Entering the hospital in June and leaving it in September was in itself a story yet to be told.
I remember waking up in a room of bright lights. An oxygen mask covering my nose and mouth, and a feeling that I was floating above the bed overcame me. As I opened my eyes, I felt too vague to understand what was occurring, but I could recall at first the voice of my brother and then seeing his face. “How are you” was quickly followed by “I brought you a clean shirt”. Here I was laying in bed, a mask over my mouth and nose with wires sticking out of my body connected to various machines around the bed. My body consisted of an immobile left shoulder, a massive bandage around my right arm running between my elbow and armpit, a bandage covering my head, a pin in my left big toe and my right leg totally covered by a white cloth. This hid the pins holding my skin together running along the front of my right leg, from the knee to foot and my comfort was “I brought you a clean shirt”.
My immediate reaction to consciousness was “I am going to vomit” and did it immediately, as the mask was being removed. A pink sticky substance ousted out of my mouth, covered the sheet and mask at the same time and this was followed by unconsciousness.
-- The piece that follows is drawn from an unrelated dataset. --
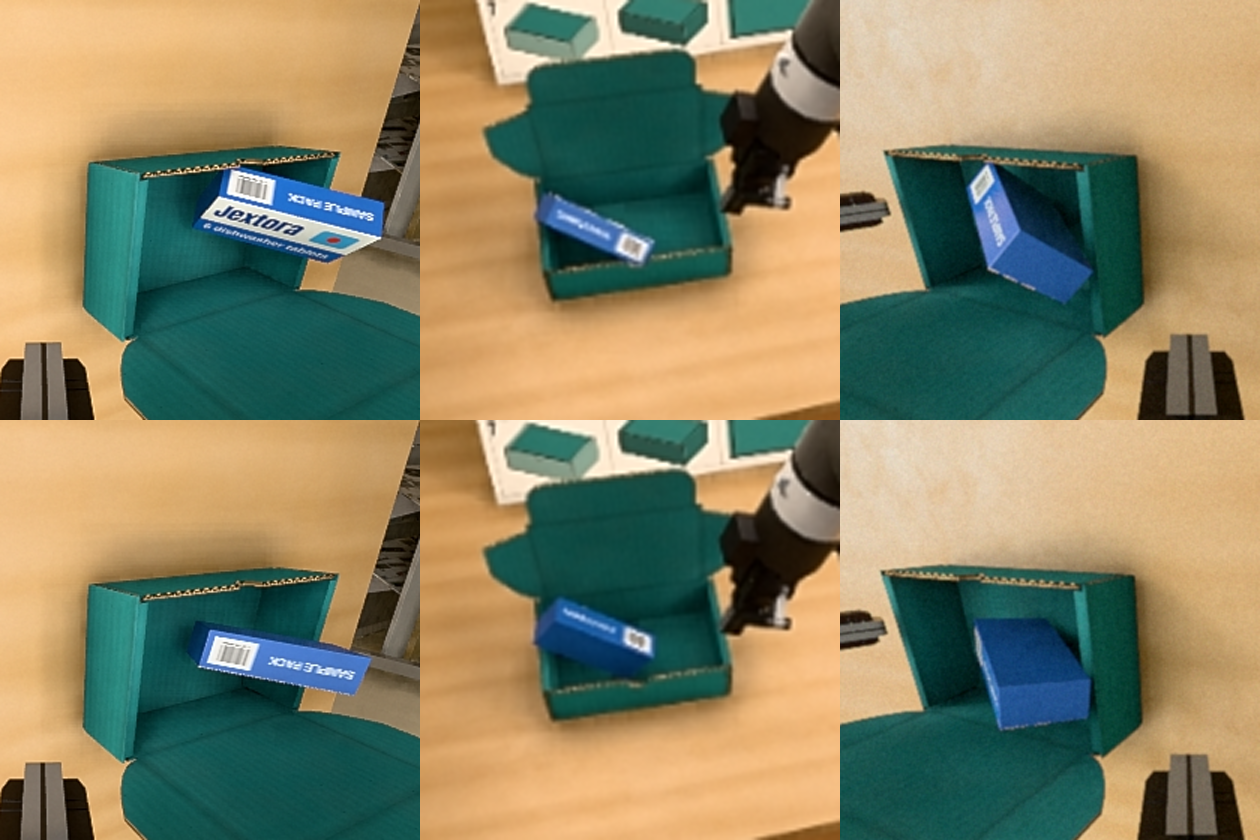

The rest of the time in intensive care, was spent drifting in and out of consciousness, feeling as though I was floating for the whole period. The doctors said later on, it was morphine doing its job.
A week later I was in a room by myself. A bandaged right leg on a machine that moved up and down to keep my broken leg stimulated. A bandage on my right arm and a patch on my forehead. The next three months in hospital was an adventure of joy, mishap, tragedy, singing, and the meeting of characters, who I have never come across again.
In that time, I was visited by the police on two occasions, the initial rescuer at the accident. Other visitors included my ex de facto and nine-year-old daughter for a week, and my brother three times on his way to either playing golf or visiting the casino.
Such was the extent of visitors from the outside world. Mind you I was over a thousand Kilometres from my usual place of residence in Sydney.
Someone from the hospital had kept a cutting from the local newspaper on the accident and this was given to me. Another cutting concerning the accident was also published three weeks later, which I also kept. Two years later, the most tragic and disturbing article concerned my rescuer. This was accidentally discovered by me when I was having dinner in a Vietnamese restaurant, on my way to Sydney University where I was studying law. As I was consuming my meal, I began reading a newspaper that had been left on the table by an earlier diner. I came upon the article on page two, which wrote about his demise. Two days earlier in the morning, he had been discovered outside of his house in the front yard, shot in the back of his head.
In these two years, I was to walk through living on a road full of experiences with an open mind. This was to change my complete outlook on my existence and the way I looked at my life cycle.
This was an event that made me aware of the life I lived was that of looking to the future, but now I live my life to enjoy the present.